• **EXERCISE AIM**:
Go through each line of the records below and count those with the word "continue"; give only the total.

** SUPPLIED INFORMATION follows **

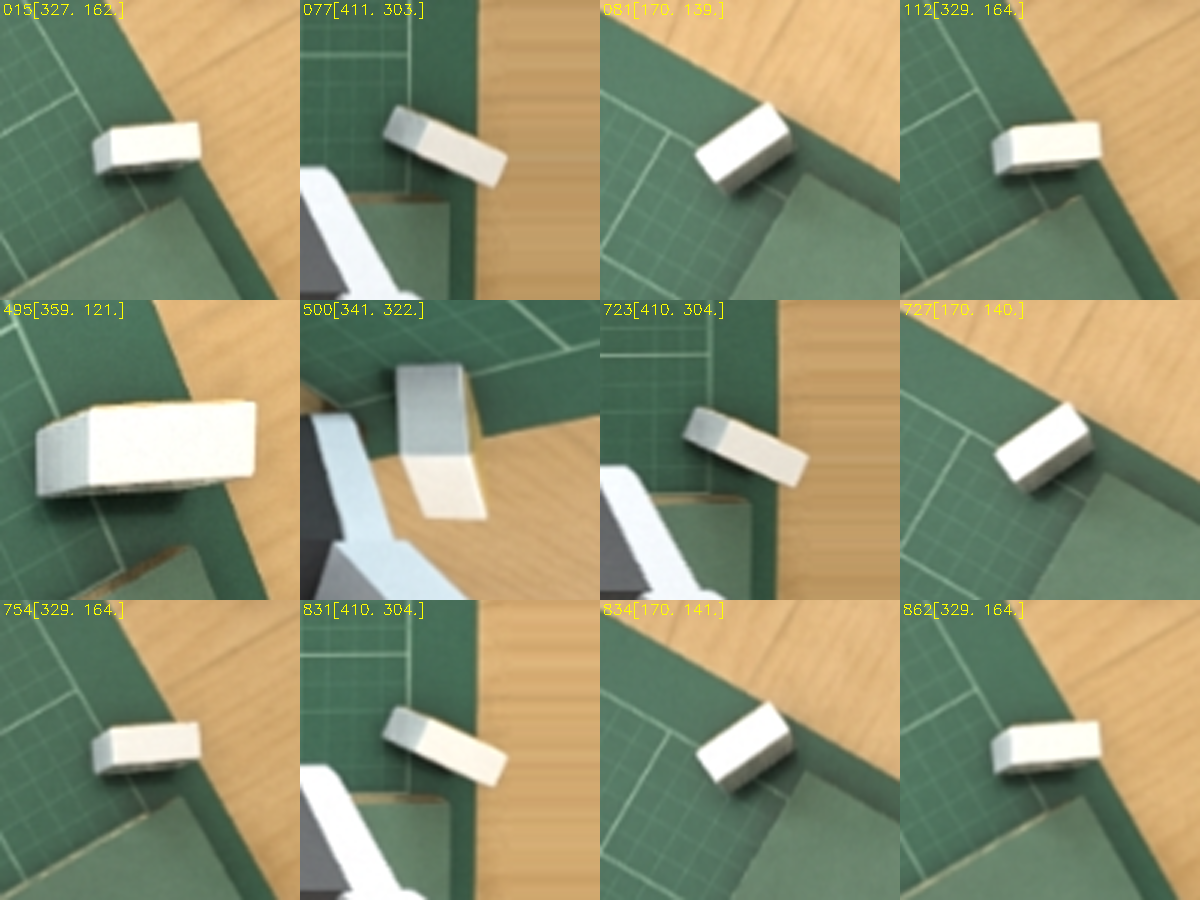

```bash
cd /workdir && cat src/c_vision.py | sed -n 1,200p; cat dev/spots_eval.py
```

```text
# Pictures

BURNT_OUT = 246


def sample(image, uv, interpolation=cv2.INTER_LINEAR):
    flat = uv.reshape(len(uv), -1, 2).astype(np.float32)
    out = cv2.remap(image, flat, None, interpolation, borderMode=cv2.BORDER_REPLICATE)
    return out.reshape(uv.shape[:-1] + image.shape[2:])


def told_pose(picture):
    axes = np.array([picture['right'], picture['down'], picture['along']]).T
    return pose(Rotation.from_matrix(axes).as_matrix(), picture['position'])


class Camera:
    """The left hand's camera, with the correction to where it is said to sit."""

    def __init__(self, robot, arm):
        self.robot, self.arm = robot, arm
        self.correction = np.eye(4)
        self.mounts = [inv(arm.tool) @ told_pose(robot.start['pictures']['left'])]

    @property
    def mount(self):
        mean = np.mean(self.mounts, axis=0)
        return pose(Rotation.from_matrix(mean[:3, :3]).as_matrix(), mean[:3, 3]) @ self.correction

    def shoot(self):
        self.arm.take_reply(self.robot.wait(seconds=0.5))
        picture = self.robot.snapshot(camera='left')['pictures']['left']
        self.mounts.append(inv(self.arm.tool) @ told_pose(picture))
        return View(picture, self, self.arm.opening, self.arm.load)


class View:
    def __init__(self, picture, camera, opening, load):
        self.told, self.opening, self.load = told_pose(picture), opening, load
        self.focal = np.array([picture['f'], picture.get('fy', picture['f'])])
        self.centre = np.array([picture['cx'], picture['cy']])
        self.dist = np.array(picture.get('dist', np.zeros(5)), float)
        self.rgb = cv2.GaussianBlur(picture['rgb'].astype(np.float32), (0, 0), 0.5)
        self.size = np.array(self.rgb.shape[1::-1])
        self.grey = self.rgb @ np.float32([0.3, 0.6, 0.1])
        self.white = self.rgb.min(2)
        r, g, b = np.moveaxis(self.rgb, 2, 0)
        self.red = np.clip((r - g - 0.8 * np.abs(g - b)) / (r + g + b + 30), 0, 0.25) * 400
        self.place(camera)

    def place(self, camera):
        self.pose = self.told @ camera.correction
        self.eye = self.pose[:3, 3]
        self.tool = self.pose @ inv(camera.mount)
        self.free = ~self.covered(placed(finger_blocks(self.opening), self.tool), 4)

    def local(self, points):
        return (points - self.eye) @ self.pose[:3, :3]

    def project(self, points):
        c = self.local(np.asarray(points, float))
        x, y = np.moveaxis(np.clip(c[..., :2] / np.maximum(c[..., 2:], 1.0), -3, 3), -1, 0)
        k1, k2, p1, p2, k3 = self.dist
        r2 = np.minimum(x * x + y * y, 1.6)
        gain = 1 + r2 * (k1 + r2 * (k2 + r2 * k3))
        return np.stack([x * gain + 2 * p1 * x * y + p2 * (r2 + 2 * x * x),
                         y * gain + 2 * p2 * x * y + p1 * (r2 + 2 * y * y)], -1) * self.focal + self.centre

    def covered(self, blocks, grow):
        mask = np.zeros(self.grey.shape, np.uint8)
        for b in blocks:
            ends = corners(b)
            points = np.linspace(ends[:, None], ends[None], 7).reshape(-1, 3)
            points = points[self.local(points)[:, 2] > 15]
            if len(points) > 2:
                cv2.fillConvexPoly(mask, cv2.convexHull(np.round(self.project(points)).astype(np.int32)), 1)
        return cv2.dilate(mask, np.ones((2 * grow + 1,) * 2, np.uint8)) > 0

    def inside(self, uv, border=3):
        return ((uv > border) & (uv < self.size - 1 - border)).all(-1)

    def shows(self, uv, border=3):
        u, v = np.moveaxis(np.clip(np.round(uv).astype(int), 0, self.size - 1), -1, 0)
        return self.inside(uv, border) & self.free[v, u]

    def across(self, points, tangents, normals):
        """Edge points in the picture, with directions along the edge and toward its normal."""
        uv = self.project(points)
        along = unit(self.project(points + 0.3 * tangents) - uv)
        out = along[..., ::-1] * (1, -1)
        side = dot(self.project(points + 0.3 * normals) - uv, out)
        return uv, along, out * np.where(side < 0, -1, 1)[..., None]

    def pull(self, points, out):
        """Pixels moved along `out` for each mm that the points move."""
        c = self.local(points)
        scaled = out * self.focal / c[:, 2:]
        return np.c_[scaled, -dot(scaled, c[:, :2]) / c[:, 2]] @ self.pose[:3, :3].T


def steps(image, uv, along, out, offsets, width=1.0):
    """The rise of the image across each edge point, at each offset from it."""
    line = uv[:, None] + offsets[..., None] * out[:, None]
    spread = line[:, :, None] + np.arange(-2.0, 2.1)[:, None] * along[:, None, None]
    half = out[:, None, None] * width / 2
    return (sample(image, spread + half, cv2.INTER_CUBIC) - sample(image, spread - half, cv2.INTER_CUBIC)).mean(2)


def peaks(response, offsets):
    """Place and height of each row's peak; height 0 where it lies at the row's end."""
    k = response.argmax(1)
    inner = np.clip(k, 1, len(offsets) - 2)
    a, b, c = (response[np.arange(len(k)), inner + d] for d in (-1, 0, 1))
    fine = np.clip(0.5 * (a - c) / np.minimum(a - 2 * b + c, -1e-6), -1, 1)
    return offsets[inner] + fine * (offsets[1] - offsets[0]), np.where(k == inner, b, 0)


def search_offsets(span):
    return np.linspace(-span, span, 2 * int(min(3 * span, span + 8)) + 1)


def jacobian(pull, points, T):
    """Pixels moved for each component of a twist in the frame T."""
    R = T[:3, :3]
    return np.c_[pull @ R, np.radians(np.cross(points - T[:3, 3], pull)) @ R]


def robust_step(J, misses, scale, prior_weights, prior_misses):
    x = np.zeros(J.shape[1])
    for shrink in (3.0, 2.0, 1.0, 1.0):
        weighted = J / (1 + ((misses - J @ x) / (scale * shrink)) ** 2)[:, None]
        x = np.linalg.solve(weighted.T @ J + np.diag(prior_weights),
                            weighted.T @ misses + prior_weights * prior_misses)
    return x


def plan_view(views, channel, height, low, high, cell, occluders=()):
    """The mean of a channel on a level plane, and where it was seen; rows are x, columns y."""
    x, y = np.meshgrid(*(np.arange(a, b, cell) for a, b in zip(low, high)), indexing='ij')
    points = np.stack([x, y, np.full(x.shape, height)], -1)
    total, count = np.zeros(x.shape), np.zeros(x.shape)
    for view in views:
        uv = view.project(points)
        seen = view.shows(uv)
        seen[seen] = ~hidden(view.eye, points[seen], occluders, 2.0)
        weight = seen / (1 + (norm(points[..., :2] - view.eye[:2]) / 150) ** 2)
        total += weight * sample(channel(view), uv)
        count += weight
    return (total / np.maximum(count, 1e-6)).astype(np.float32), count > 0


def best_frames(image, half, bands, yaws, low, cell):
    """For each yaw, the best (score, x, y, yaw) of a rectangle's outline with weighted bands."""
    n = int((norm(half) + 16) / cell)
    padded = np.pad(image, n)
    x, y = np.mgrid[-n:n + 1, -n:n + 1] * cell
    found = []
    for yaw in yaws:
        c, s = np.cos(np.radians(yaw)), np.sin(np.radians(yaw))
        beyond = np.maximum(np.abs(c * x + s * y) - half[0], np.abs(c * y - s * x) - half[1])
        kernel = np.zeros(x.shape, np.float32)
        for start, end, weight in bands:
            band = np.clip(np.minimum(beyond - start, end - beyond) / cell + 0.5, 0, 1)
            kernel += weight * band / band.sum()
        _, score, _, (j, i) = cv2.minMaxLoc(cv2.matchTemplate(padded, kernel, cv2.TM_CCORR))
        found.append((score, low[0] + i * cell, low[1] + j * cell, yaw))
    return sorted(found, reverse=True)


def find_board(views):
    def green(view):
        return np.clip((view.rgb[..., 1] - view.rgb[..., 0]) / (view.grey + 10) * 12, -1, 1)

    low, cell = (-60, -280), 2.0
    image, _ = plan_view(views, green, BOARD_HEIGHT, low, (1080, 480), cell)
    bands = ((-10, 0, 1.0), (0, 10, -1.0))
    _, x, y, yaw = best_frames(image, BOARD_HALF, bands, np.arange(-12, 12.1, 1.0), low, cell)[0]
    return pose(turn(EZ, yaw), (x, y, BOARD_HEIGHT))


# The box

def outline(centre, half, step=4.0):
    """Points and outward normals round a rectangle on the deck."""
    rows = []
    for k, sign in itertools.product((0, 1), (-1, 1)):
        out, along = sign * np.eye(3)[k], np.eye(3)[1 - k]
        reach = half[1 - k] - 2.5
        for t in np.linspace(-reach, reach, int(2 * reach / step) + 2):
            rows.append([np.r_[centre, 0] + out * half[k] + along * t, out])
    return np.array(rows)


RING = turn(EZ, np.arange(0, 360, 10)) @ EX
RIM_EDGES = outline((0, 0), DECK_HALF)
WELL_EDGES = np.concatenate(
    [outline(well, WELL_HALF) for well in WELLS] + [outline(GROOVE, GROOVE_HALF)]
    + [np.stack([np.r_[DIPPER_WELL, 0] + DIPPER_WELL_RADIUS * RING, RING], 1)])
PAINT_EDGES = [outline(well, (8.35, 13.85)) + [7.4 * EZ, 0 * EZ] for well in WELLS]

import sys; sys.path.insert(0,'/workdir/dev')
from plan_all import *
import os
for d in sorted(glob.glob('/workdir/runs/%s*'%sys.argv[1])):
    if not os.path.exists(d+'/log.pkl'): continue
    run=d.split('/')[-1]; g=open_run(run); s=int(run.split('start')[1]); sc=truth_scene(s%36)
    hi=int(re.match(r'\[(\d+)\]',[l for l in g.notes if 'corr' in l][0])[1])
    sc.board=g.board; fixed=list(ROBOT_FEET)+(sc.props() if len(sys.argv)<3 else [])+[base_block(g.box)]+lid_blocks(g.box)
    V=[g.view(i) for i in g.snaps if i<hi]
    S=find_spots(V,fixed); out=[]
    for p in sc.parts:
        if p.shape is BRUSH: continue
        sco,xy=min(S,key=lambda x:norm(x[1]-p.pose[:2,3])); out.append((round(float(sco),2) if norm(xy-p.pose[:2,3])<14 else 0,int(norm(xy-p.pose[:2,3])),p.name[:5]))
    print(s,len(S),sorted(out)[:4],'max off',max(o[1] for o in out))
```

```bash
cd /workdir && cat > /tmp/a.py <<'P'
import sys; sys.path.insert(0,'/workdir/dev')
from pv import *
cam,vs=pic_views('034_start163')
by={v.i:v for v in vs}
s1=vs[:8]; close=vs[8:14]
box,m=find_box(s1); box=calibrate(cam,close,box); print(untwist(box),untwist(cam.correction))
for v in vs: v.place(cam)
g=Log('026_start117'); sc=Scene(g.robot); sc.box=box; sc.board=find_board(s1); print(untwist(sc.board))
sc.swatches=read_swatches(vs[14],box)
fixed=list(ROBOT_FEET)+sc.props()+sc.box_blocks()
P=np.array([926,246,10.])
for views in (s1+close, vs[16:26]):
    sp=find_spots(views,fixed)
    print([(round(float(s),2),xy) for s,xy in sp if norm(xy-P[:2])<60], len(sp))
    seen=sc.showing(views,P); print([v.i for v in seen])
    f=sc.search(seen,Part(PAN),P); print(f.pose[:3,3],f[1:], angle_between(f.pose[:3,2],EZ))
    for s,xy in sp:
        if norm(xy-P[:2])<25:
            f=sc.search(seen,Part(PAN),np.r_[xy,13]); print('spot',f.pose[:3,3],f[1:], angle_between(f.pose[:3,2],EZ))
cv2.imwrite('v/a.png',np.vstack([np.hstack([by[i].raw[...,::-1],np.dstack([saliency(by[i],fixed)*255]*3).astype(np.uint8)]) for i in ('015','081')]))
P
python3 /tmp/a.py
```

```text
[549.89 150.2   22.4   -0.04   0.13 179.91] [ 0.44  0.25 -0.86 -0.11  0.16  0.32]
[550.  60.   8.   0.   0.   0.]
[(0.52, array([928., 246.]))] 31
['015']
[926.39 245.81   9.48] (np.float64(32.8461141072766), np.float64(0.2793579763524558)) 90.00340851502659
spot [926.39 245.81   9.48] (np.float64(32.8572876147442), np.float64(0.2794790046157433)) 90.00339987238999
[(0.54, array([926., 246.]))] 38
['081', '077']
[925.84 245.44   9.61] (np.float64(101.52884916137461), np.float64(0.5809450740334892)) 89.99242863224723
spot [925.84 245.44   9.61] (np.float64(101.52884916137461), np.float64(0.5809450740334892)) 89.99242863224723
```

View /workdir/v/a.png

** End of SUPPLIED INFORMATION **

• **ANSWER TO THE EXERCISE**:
2